Asuka no Suika, form the series "Eight Scenes of Edo (Koto hakkei)"
- Date:
- c. 1781
- Medium:
- Color woodblock print; chuban
- Source:
- Art Institute of Chicago
Description
Asuka no Suika, from the series Eight Scenes of Edo (Koto hakkei), is a 1776 Torii Kiyonaga design that adapts the venerable eight-views (hakkei) tradition — originally associated with the Chinese Xiao and Xiang rivers and Japanized at Lake Biwa as Omi hakkei — to the topography of Edo.
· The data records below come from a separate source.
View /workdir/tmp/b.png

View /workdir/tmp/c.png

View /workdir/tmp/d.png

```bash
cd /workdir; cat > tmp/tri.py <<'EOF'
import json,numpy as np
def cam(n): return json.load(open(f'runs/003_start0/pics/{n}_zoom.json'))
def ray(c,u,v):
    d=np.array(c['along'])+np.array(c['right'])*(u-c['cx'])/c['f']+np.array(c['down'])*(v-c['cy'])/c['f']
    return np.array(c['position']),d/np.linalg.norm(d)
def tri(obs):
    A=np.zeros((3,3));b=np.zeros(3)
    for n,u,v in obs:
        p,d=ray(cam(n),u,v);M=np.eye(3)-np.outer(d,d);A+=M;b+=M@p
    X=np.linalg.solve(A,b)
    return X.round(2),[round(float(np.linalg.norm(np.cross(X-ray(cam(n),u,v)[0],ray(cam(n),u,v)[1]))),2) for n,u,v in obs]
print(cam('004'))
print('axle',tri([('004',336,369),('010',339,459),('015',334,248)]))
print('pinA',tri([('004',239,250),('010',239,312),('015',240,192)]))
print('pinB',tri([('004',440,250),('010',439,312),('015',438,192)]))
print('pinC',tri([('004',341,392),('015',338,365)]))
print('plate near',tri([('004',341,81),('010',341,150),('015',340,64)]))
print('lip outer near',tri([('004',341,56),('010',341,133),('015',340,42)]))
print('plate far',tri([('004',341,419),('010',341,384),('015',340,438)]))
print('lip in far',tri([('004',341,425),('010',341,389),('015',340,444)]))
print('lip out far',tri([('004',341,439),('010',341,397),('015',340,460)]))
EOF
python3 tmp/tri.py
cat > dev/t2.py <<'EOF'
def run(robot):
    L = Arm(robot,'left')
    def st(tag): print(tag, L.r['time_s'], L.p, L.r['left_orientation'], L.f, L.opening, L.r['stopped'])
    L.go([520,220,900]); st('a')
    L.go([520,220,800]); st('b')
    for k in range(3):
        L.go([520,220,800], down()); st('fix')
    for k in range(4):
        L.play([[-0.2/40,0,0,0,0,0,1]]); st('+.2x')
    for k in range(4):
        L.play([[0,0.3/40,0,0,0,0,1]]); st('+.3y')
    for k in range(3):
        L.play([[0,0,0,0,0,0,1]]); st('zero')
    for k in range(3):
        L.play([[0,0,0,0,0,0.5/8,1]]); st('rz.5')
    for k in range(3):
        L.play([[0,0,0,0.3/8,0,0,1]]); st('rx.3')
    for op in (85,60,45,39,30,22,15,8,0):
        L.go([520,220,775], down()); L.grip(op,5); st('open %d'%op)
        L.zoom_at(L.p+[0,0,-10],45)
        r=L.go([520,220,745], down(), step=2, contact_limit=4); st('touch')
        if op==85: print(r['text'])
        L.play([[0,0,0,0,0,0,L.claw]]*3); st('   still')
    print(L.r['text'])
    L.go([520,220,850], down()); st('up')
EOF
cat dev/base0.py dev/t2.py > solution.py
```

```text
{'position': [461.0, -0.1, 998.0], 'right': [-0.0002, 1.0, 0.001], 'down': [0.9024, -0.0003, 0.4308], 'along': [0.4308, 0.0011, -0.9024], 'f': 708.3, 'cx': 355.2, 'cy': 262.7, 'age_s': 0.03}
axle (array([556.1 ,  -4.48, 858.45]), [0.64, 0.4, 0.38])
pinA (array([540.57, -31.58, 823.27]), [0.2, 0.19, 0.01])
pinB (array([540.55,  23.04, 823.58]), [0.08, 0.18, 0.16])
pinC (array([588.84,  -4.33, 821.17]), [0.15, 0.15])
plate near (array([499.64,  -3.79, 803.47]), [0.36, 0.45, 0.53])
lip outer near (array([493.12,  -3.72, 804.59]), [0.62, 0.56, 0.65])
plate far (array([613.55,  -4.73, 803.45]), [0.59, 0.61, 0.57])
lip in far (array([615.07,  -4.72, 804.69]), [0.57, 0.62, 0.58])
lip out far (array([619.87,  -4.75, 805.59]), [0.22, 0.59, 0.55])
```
The Koto hakkei series identifies eight celebrated sites in the shogunal capital, each paired with a seasonal or atmospheric subtitle in the manner of the classical hakkei poems. Asuka, on the northern outskirts of Edo, was renowned for its cherry blossoms and ridge-top views, and Kiyonaga's sheet integrates fashionable women into the locale, fusing meisho with [bijin-ga](/glossary/bijin-ga) in the hybrid mode he favored through his early career. The print sits within the Torii school's broadening engagement with Edo topography under his leadership, an engagement that complemented the school's older kabuki-signboard practice. Kiyonaga's slighter figural style of 1776 — still close to Kitao Shigemasa — would within five years give way to the monumental forms of his great Sumida and Yoshiwara compositions; the Koto hakkei series belongs to the earlier moment of consolidation. The Art Institute of Chicago records this design among its early Kiyonaga meisho holdings.